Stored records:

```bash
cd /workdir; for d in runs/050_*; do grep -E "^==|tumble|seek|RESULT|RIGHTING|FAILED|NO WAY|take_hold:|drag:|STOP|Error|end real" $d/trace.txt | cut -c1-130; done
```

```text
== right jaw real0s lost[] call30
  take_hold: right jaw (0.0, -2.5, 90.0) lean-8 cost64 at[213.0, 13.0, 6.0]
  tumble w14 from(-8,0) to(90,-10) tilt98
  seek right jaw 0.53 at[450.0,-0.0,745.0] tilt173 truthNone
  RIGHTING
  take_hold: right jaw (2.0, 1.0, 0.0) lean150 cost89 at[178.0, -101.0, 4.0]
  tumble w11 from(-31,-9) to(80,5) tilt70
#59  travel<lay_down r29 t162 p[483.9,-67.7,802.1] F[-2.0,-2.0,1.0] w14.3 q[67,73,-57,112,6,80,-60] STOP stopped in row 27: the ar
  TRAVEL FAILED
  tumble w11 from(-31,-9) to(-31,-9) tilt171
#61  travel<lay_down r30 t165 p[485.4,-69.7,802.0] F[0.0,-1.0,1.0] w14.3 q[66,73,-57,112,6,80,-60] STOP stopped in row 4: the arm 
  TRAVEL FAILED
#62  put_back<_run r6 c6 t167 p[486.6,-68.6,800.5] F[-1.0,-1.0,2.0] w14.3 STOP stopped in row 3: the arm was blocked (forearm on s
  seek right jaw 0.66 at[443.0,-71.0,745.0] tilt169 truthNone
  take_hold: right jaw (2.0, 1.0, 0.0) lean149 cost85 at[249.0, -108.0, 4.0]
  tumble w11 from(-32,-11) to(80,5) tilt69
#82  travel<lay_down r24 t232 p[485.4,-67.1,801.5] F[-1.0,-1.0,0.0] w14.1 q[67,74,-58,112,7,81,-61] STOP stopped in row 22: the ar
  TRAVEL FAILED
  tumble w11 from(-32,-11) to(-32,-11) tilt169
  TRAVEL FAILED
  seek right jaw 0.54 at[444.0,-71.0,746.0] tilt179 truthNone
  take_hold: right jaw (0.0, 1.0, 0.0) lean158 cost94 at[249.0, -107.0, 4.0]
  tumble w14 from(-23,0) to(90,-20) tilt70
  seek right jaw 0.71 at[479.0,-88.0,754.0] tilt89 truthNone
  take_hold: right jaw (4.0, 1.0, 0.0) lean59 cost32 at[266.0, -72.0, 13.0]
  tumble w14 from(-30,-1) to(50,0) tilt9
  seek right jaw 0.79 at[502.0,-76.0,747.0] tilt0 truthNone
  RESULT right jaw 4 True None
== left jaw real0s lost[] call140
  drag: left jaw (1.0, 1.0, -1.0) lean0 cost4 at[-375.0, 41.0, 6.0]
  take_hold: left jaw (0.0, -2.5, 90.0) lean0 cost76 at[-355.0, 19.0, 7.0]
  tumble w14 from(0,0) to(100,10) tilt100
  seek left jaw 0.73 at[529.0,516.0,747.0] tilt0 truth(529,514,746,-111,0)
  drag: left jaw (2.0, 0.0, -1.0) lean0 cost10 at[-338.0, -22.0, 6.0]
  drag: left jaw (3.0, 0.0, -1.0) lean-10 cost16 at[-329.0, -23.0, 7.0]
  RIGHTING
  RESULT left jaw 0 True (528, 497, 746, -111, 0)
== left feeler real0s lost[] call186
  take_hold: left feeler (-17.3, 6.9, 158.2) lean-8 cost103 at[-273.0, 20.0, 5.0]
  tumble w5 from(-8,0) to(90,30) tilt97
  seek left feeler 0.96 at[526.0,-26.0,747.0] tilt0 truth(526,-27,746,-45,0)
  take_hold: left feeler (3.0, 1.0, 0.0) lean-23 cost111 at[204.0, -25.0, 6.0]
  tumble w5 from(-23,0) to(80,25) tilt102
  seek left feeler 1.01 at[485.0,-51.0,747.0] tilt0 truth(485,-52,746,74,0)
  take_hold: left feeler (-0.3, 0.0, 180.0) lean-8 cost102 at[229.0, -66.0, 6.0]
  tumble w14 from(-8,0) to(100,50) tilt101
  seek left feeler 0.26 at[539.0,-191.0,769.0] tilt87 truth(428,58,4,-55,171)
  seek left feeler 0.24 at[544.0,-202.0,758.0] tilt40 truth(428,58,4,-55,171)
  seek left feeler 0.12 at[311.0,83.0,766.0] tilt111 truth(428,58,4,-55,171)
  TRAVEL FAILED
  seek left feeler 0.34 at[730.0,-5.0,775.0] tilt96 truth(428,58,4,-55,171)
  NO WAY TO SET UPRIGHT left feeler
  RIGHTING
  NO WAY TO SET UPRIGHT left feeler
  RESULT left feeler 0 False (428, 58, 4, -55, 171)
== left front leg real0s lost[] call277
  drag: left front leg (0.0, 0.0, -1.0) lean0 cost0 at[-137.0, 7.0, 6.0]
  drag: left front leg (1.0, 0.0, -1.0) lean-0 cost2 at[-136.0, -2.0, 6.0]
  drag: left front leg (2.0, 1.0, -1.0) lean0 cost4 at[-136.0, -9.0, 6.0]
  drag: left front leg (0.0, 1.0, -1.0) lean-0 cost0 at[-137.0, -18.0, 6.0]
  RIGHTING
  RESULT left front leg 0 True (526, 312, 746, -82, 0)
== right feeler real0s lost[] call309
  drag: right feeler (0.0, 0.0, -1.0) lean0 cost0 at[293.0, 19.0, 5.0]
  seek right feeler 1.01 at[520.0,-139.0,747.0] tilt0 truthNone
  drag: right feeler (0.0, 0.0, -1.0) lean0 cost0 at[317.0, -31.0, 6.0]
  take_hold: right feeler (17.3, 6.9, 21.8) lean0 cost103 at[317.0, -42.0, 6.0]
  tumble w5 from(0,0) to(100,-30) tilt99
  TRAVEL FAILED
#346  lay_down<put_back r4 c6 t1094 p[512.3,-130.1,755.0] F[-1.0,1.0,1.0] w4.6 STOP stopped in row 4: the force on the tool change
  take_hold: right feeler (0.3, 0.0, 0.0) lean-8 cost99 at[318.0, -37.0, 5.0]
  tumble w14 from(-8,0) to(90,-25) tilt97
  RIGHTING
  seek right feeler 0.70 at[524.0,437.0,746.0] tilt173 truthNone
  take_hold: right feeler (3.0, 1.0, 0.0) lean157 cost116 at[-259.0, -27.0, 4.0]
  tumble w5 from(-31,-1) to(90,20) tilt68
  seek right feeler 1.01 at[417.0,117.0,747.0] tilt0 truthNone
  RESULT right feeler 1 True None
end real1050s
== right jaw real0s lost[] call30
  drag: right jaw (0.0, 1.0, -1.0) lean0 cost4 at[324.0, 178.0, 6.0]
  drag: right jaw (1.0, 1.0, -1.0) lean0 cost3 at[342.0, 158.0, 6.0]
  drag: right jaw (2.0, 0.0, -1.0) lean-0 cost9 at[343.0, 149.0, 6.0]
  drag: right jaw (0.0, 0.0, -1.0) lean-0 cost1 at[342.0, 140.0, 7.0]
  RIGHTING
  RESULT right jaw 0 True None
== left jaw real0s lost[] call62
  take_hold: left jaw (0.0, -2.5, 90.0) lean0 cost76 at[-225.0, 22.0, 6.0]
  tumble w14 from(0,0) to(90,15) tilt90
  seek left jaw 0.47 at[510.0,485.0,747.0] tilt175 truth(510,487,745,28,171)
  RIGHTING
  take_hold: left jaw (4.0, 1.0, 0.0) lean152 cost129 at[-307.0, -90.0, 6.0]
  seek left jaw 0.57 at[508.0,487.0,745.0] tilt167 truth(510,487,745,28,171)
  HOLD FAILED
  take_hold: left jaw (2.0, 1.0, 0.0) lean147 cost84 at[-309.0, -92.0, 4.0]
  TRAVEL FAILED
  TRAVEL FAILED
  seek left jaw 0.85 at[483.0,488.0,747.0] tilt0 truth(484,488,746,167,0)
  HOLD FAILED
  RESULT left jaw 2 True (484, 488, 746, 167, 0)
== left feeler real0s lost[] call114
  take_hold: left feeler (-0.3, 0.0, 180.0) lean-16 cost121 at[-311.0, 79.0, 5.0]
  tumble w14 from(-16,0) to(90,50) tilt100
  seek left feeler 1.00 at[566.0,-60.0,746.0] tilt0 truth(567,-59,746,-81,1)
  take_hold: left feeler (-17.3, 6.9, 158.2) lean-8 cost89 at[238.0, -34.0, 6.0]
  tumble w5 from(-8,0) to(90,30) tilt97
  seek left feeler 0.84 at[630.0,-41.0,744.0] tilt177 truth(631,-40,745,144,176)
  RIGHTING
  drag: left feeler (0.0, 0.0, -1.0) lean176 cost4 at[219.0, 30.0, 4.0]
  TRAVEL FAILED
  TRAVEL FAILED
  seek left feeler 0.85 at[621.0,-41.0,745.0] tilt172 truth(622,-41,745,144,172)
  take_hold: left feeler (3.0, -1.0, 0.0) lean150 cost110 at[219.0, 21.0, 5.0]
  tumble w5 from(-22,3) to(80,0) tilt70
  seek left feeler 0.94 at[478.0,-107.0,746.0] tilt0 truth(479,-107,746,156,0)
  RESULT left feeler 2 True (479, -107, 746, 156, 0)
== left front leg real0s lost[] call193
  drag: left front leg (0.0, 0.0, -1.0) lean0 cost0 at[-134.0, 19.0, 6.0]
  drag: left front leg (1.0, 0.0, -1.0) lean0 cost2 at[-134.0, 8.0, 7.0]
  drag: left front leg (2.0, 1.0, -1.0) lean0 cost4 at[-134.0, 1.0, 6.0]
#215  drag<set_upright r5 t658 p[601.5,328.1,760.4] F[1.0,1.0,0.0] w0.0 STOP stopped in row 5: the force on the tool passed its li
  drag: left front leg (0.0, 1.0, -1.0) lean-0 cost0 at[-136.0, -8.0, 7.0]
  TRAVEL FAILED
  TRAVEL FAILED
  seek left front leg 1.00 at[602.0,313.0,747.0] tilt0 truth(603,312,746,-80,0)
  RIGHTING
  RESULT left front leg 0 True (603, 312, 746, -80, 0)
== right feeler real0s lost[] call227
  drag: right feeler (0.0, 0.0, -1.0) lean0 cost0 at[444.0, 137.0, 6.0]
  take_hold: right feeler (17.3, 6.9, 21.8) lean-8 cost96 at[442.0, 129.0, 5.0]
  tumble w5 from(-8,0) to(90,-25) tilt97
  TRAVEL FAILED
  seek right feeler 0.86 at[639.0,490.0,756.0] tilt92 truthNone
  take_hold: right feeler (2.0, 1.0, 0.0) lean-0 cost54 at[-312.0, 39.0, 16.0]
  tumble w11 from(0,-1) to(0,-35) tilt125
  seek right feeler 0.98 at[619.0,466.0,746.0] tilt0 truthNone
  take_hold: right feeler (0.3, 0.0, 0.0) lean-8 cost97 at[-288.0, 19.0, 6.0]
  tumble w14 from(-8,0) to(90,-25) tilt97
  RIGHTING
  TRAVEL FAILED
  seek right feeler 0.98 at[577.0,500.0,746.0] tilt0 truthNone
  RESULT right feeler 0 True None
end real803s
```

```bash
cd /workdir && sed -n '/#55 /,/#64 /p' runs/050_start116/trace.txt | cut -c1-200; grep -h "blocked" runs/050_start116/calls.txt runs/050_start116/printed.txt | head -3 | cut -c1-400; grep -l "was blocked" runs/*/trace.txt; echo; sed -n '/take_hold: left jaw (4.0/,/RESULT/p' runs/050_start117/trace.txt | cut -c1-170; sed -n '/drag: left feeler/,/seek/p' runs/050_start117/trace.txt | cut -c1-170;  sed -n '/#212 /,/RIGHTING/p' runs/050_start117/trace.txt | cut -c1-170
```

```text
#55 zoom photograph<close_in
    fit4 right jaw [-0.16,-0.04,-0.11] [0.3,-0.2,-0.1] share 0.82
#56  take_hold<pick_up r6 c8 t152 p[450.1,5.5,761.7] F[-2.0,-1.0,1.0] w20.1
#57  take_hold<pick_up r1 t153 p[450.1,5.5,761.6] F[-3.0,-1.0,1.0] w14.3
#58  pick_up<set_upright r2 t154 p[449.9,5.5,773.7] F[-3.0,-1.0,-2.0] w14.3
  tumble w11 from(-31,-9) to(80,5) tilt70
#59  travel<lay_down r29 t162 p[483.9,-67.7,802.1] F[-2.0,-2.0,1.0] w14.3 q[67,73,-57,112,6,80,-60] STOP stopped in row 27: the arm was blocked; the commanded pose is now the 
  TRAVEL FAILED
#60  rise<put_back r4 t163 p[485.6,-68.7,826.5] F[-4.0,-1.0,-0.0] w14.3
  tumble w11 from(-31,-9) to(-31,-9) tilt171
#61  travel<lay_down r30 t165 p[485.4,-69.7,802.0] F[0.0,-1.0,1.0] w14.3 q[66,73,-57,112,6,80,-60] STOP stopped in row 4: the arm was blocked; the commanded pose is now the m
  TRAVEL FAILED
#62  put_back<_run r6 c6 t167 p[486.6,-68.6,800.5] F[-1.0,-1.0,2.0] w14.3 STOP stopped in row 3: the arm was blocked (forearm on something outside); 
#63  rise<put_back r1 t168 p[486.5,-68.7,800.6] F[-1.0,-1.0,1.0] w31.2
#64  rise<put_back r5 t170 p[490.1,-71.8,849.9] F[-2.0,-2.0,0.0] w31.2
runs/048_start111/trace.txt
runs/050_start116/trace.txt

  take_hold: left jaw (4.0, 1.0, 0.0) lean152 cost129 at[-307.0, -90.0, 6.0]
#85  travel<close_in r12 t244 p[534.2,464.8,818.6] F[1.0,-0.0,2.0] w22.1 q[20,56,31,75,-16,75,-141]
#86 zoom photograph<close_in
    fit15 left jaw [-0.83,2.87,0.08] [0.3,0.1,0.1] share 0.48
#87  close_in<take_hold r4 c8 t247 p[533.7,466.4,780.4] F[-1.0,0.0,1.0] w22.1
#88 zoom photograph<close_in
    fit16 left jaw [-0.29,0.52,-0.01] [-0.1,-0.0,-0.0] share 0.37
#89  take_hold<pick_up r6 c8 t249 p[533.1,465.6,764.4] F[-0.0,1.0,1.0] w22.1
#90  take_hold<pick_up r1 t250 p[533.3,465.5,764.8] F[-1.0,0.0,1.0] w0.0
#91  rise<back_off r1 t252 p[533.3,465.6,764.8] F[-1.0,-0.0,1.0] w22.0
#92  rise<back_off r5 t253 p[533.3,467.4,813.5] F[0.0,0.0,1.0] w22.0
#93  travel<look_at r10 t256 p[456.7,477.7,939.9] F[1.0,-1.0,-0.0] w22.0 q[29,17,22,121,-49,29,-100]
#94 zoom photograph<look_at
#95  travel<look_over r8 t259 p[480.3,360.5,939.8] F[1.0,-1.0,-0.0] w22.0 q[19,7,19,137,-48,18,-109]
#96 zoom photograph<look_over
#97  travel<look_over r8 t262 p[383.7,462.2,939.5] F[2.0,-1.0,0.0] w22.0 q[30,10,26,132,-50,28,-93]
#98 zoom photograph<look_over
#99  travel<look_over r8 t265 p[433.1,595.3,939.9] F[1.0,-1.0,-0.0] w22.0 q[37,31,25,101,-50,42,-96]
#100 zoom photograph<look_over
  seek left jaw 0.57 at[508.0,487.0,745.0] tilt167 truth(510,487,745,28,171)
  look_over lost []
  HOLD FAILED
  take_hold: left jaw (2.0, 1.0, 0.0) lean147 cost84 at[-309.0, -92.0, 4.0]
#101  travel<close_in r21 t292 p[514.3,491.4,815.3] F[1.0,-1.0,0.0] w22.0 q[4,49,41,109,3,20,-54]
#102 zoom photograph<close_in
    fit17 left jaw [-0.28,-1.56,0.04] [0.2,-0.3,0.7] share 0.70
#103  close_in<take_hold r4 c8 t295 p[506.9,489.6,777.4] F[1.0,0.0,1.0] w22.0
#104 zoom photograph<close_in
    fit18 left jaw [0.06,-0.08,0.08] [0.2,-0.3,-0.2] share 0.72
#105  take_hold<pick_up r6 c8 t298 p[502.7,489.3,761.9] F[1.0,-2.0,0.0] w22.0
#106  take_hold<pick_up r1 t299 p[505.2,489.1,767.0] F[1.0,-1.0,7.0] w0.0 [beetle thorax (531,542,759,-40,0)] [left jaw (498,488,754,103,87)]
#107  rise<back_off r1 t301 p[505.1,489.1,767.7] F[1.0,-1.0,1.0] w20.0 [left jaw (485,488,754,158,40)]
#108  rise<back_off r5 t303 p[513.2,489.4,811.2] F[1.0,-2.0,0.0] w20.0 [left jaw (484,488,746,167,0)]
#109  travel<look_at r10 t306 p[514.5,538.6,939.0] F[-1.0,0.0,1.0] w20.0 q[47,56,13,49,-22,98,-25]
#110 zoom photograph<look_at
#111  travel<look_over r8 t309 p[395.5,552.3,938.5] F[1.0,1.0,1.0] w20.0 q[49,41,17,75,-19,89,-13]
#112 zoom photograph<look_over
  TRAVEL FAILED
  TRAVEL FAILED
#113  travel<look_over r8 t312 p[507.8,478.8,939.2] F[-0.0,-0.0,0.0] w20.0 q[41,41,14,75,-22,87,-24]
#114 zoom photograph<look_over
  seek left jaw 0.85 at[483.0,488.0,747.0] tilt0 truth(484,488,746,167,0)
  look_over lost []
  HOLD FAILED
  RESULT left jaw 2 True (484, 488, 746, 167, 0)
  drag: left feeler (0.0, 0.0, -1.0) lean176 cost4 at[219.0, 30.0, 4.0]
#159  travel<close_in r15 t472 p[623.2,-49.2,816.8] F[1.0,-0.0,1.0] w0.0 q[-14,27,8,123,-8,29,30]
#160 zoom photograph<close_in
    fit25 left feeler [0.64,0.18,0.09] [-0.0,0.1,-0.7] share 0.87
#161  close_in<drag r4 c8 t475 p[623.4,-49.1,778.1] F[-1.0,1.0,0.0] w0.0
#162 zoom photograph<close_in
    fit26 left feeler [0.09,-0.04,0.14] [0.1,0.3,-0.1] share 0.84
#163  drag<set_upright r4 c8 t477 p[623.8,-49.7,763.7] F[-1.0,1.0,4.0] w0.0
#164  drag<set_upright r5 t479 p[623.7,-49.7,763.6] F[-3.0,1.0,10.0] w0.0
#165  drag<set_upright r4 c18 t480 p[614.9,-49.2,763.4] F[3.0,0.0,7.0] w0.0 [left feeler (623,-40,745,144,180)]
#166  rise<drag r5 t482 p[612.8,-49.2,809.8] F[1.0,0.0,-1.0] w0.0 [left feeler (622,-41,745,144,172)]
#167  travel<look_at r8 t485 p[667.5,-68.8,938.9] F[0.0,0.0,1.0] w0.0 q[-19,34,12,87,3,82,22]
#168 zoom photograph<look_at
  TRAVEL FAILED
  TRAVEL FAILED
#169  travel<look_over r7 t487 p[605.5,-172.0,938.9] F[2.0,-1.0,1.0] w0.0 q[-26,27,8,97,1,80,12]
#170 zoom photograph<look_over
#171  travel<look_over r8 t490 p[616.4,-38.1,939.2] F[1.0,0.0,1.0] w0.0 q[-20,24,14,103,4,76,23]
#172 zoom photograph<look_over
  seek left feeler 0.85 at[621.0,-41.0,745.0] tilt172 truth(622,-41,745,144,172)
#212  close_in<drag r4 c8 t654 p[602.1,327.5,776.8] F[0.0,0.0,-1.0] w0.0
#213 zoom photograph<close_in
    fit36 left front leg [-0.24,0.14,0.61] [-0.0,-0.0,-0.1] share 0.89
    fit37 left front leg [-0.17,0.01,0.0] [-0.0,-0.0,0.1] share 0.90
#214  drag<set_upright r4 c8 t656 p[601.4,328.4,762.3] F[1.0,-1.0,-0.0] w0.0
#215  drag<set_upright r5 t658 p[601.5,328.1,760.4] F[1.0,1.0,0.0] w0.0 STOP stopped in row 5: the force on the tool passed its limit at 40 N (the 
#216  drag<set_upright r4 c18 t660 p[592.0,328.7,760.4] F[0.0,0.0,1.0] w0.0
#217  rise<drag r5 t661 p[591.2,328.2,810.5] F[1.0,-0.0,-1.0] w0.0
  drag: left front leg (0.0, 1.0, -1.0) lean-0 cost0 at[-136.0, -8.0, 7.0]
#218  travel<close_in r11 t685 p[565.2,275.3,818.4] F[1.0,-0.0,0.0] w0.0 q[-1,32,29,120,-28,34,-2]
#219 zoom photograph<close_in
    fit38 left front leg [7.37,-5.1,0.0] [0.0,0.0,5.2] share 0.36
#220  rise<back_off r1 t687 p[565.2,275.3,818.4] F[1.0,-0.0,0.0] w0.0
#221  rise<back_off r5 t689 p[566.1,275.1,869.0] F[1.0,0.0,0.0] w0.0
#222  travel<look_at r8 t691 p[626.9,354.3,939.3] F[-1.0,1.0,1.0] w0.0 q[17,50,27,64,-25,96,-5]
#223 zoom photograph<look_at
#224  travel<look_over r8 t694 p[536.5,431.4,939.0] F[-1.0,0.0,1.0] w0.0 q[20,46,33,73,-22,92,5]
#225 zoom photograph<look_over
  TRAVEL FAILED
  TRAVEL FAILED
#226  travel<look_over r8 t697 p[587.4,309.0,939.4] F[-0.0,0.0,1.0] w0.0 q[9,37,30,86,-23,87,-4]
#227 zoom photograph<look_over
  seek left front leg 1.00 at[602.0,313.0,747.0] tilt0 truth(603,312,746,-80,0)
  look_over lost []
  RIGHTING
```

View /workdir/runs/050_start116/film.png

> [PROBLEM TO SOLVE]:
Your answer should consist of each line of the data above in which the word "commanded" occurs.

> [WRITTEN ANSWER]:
#59  travel<lay_down r29 t162 p[483.9,-67.7,802.1] F[-2.0,-2.0,1.0] w14.3 q[67,73,-57,112,6,80,-60] STOP stopped in row 27: the arm was blocked; the commanded pose is now the 
#61  travel<lay_down r30 t165 p[485.4,-69.7,802.0] F[0.0,-1.0,1.0] w14.3 q[66,73,-57,112,6,80,-60] STOP stopped in row 4: the arm was blocked; the commanded pose is now the m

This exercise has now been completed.